You will be welcomed into an amazing community. It will take you time to feel like you belong there, but you will start to feel like you have another family. You will ask them for advice on some of the biggest obstacles you’ve ever faced. You’ll be rewarded with friendship and love.
 
One day, you’ll wake up and this won’t seem like some big nightmare that you’re recovering from. You’ll stop seeing Down syndrome and you’ll only see your baby. You will think she is perfect in every way. You’ll always be worried about her, but you’ll do everything you can to empower and strengthen her. That’s your job as her mother. 
 
I know right now it seems like life is never going to be the same, but that’s true with every child. It gets better. Motherhood is the hardest and most rewarding job you’ll ever have. ​So, put those big girl pants on and buckle up for one hell of a journey.
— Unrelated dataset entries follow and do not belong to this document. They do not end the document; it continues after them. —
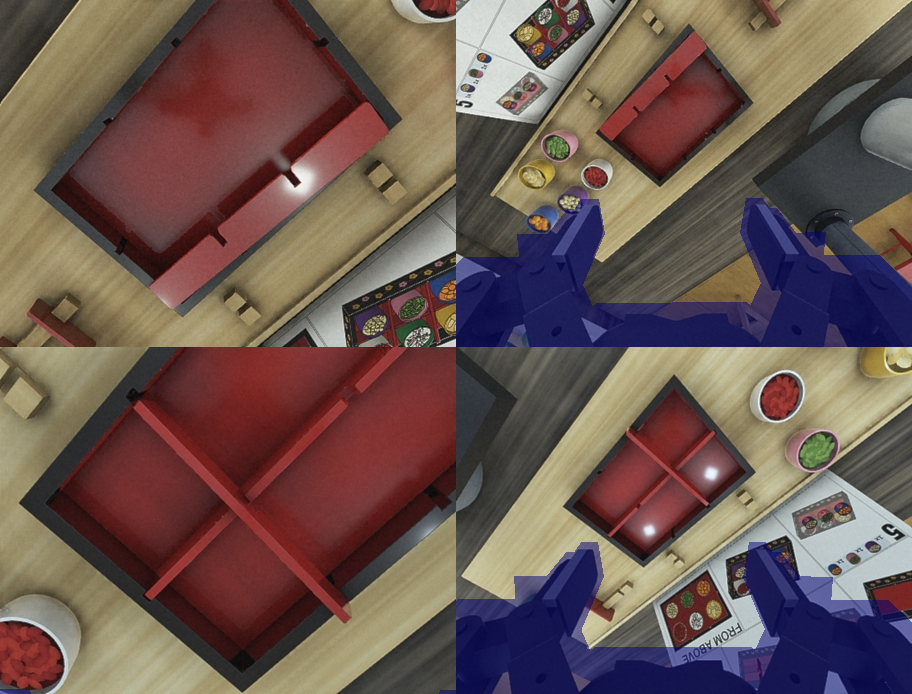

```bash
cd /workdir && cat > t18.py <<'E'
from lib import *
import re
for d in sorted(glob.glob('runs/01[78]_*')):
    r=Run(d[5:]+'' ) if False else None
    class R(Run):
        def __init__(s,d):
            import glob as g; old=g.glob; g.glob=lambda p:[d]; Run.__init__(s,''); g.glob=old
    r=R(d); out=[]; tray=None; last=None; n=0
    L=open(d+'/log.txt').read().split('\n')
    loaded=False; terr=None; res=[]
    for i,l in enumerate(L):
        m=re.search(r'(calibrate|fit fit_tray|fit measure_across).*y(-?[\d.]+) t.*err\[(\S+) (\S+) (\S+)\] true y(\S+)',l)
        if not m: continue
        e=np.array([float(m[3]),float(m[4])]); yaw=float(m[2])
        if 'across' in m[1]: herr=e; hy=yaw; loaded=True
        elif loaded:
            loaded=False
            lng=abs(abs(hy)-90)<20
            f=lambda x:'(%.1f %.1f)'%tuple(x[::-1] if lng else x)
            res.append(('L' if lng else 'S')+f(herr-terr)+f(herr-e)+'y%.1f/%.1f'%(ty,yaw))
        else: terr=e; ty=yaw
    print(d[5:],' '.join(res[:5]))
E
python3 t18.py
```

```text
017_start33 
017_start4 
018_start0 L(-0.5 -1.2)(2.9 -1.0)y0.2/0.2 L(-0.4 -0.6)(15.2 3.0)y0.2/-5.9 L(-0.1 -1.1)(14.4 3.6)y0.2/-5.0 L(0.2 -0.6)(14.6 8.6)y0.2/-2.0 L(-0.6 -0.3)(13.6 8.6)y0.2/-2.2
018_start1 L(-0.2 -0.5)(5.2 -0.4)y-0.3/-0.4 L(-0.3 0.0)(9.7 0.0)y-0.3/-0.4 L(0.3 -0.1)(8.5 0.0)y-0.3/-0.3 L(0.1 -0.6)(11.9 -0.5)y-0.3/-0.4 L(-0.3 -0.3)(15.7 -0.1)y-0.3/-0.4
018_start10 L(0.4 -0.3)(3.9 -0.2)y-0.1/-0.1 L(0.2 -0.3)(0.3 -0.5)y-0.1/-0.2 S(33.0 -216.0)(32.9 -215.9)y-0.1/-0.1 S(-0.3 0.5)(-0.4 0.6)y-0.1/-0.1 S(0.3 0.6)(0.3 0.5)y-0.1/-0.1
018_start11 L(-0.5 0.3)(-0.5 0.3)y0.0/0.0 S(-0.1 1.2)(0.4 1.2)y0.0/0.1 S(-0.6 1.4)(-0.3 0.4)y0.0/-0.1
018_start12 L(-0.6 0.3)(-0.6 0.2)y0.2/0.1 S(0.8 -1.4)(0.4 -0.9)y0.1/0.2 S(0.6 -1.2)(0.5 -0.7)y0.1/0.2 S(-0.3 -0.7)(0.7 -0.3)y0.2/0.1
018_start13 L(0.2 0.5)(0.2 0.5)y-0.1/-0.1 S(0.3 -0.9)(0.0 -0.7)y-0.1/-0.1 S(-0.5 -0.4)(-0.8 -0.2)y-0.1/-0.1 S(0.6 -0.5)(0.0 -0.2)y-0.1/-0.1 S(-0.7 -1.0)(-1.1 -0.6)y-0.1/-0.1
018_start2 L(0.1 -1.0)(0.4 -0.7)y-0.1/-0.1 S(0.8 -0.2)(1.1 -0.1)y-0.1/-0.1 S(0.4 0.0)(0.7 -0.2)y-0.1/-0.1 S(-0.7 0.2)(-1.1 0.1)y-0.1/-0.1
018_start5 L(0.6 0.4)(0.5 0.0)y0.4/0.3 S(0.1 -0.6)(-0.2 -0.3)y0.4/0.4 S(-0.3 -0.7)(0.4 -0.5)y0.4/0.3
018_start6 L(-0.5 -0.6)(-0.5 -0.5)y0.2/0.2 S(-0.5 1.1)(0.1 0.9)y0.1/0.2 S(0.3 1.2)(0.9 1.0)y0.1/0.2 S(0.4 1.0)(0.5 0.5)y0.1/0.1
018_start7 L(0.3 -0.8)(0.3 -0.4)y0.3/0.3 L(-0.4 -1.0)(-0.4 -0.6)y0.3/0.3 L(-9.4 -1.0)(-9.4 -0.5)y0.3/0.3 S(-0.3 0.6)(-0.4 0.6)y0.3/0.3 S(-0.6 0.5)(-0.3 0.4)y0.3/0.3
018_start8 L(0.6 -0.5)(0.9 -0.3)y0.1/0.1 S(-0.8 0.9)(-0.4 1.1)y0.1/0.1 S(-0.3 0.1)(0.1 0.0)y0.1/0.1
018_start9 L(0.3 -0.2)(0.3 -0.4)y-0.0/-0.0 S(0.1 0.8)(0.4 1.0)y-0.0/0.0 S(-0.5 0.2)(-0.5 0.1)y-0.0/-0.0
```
I wish I could go back in time with the perspective I have now, so that the day of Sienna’s birth was as joyful as Haley’s had been. No matter what happens, I will always carry that guilt with me. I know it’s normal, but it still doesn’t change my feelings. I wish I could go back and yell at the doctor who painted such a negative story of life with a child with Down syndrome. Some days, I am tempted to walk into the hospital with Sienna in my arms. I want her to wave at him and say hi like she does to every person I walk by in the grocery store. I want to say to him, “You were wrong about this baby.” I want to find the nurse from the day she was born and hug her and thank her. She was right. Sienna is a blessing and she’s beautiful.